Magnetostriction in microwave synthesized La0.5Ba0.5CoO3

Abstract

A single phase polycrystalline La0.5Ba0.5CoO3-d sample possessing cubic structure (space group Pm3̄m) was synthesized by microwave irradiation within 20 minutes of processing time and its structural, magnetic, electrical, and magnetostrictive properties were investigated. While the temperature dependence of field-cooled magnetization (M) in a field of H = 0.5 kOe indicates the onset of ferromagnetic transition at TC = 177 K, irreversibility between the zero field-cooled and field cooled M(T) persists even at H = 3 kOe.

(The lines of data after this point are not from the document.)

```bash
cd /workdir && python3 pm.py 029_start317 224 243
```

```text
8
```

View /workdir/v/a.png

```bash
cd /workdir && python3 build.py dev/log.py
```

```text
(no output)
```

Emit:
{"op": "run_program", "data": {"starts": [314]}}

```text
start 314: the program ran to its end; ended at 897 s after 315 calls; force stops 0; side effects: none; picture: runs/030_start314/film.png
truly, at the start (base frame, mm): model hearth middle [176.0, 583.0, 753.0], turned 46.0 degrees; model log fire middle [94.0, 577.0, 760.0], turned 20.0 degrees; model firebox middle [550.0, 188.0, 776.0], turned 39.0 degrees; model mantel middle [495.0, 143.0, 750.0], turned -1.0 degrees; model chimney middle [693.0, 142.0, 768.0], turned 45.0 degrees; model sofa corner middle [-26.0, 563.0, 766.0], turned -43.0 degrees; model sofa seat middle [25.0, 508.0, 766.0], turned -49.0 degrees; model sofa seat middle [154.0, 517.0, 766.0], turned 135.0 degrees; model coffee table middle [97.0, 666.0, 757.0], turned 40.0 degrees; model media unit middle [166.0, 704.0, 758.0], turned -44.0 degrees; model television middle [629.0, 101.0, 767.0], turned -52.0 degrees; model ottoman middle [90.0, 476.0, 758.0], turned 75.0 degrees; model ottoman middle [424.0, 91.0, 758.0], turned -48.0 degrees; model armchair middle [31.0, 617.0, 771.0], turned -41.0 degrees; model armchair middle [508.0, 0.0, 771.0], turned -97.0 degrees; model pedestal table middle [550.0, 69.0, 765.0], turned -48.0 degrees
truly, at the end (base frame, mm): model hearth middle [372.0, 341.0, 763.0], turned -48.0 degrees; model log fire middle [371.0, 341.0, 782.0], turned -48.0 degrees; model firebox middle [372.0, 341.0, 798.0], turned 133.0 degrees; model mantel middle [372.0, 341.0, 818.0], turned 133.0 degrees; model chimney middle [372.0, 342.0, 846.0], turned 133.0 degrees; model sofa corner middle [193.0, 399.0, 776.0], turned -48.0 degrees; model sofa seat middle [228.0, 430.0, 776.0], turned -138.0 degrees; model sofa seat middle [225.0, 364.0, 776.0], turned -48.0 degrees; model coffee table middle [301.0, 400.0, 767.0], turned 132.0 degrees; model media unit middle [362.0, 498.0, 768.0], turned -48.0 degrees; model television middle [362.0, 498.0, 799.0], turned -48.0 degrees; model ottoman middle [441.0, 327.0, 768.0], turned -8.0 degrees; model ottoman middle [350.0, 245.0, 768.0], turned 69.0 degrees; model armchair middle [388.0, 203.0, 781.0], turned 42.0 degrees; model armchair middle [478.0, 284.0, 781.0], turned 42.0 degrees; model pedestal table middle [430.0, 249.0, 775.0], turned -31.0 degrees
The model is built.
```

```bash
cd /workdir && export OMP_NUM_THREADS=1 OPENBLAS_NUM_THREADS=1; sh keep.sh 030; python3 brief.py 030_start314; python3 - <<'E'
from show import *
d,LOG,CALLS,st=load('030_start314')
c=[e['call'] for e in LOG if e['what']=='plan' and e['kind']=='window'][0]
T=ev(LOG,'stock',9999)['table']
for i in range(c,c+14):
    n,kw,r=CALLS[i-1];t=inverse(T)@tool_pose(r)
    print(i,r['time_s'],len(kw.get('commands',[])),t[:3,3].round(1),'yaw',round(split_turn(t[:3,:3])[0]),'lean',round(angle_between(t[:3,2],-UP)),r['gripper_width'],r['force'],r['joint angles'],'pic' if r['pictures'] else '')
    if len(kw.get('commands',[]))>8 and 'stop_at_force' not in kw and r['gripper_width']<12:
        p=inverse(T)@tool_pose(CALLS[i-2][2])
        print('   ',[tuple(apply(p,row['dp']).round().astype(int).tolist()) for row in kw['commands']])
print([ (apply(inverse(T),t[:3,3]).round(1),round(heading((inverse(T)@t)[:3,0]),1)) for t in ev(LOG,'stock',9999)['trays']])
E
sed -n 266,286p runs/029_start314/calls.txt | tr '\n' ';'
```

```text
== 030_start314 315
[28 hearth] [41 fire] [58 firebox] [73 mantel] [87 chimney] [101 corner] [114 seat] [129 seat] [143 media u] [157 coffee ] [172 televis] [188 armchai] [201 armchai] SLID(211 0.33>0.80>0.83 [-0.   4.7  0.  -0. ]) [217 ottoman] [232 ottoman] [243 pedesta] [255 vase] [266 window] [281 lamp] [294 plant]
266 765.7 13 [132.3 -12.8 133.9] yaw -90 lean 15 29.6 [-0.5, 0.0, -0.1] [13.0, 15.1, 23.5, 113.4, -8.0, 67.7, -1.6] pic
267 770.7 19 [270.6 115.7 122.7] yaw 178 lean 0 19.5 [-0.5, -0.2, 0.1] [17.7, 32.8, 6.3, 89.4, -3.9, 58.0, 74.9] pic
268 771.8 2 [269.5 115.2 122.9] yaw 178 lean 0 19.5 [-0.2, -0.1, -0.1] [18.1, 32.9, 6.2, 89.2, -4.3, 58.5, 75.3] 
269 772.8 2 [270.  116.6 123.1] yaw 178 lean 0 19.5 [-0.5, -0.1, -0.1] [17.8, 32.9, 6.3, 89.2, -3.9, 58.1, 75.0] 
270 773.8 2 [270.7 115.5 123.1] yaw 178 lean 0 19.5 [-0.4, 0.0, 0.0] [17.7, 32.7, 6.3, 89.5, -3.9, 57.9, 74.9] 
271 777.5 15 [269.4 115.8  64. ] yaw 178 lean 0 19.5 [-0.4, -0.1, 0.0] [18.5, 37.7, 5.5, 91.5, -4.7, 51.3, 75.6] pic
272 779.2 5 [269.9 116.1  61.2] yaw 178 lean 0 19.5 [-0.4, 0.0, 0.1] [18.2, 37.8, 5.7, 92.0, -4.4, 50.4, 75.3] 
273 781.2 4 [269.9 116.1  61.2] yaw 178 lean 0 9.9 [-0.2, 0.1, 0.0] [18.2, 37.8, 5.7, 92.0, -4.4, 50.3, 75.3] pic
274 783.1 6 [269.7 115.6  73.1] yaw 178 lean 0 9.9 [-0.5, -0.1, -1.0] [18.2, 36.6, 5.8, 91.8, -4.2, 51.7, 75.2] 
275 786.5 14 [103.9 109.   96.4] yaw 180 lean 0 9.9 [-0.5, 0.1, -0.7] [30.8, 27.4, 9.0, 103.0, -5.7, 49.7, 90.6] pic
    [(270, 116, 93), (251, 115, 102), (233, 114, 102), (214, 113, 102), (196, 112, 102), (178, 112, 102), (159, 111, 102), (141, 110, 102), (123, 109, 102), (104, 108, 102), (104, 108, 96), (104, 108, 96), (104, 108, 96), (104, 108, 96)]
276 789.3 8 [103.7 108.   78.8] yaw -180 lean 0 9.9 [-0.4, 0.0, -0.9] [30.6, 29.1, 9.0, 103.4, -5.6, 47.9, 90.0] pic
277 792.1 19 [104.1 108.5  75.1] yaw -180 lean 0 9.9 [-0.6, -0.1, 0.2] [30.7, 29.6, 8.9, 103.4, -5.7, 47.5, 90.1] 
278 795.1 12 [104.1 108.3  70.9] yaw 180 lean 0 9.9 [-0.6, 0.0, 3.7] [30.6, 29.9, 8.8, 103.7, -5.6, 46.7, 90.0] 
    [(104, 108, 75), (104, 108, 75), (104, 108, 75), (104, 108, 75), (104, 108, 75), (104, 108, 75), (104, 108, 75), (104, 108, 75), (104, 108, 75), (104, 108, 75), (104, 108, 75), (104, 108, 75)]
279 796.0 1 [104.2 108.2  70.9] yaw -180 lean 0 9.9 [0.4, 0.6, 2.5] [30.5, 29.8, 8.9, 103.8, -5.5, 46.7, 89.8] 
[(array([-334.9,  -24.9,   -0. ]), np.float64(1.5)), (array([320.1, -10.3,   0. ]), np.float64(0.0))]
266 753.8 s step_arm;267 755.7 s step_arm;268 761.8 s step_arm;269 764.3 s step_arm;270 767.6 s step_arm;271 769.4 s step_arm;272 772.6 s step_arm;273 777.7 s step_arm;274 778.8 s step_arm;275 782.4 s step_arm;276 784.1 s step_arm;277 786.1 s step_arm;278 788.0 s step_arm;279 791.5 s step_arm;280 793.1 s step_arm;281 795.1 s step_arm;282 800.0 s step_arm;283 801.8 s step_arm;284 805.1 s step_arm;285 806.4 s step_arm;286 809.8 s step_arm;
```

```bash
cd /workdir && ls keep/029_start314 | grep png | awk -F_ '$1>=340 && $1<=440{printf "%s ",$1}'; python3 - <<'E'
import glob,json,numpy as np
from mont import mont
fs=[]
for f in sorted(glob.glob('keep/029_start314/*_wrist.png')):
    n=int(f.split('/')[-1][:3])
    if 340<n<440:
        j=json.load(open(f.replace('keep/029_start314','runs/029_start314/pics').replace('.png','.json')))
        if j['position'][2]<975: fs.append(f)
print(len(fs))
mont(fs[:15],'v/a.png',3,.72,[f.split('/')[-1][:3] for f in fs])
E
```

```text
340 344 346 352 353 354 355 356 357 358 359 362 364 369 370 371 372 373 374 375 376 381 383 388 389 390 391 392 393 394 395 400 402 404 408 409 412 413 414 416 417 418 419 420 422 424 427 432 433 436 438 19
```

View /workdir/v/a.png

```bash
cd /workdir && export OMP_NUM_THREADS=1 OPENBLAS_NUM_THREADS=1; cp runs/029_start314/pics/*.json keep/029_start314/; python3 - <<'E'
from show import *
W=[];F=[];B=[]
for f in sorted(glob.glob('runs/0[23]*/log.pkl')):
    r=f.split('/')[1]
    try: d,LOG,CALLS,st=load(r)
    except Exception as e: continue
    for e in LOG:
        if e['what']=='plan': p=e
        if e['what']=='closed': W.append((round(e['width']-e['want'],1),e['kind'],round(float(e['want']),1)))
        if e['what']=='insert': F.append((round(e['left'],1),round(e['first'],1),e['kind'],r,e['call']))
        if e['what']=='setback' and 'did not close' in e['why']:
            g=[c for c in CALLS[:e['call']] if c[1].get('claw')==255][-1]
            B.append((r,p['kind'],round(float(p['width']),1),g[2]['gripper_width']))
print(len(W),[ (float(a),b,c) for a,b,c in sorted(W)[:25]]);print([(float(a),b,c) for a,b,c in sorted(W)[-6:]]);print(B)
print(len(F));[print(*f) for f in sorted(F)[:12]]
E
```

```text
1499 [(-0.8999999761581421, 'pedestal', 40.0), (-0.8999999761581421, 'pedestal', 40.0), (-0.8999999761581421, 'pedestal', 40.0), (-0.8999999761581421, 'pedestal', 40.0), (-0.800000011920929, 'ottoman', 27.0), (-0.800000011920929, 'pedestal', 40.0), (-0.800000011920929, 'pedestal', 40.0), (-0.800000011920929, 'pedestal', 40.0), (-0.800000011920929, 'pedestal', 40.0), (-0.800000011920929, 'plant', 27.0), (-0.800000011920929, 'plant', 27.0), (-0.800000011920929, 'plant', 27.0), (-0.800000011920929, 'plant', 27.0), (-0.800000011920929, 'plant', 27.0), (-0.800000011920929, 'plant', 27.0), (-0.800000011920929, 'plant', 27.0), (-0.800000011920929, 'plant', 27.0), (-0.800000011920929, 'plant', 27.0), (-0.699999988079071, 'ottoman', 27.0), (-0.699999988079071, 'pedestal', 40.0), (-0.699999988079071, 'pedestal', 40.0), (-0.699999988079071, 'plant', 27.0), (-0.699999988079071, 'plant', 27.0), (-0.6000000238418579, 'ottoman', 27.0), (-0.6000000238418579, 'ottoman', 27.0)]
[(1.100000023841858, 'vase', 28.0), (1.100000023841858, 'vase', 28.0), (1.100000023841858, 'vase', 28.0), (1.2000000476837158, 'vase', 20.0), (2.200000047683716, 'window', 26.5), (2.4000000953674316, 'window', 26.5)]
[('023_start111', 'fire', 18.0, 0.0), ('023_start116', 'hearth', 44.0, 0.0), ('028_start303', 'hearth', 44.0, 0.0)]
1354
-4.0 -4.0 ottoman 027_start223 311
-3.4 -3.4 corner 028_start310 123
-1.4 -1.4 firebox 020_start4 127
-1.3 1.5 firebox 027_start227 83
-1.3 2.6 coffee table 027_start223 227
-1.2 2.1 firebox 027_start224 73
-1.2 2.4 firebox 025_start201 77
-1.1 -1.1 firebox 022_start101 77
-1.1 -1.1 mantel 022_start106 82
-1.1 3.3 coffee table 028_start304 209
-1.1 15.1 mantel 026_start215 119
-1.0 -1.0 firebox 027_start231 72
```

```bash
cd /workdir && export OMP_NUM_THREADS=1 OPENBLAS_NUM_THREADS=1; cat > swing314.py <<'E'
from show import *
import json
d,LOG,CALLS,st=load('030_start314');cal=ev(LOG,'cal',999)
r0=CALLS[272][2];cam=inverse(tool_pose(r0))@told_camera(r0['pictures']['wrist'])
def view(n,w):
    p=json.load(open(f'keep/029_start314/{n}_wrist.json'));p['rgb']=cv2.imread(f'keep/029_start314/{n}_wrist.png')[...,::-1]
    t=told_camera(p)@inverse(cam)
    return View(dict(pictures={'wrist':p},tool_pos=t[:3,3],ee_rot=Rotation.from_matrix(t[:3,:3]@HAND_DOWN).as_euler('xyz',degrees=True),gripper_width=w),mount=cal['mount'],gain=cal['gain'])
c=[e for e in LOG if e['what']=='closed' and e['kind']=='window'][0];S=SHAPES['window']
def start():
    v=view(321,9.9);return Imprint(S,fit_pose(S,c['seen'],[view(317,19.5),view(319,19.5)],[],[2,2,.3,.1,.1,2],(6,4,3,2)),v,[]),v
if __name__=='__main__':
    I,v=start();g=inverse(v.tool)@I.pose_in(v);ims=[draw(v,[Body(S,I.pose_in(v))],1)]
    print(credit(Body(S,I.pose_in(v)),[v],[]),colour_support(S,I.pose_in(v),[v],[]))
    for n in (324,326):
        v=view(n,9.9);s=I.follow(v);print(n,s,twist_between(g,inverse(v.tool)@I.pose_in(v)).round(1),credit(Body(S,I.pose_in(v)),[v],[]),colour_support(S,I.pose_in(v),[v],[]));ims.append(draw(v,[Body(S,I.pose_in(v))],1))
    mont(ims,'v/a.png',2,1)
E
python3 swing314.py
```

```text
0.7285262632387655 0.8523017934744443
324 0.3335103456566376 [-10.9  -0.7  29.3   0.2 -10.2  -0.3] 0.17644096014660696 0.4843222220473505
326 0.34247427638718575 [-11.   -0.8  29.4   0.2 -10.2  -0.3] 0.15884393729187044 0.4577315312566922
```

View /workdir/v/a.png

M(H) at 10 K does not saturate at the maximum available field and has a much smaller value (0.83 μB/Co in a field of 50 kOe) than 1.9 μB/Co expected for spin only contribution from intermediate Co3+ and Co4+ spins. Resistivity shows insulating behavior down to 10 K and only a small magnetoresistance (∼ -2% for H = 70 kOe) occurs around TC. All these results suggest a magnetically heterogeneous ground state with weakly interacting ferromagnetic clusters coexisting with a non-ferromagnetic phase. The length of the sample expands in the direction of the applied magnetic field (positive magnetostriction) and does not show saturation even at 50 kOe. The magnetostriction has a maximum value (λpar = 265 x 10-6) at 10 K and it decreases with increasing temperature. The smaller value of λpar compared to the available data on La0.5Sr0.5CoO3 (λpar = 900 x 10-6) suggests that the non-ferromagnetic matrix is most likely antiferromagnetic and it restrains the field-induced expansion of ferromagnetic clusters in the microwave synthesized La0.5Ba0.5CoO3-d sample.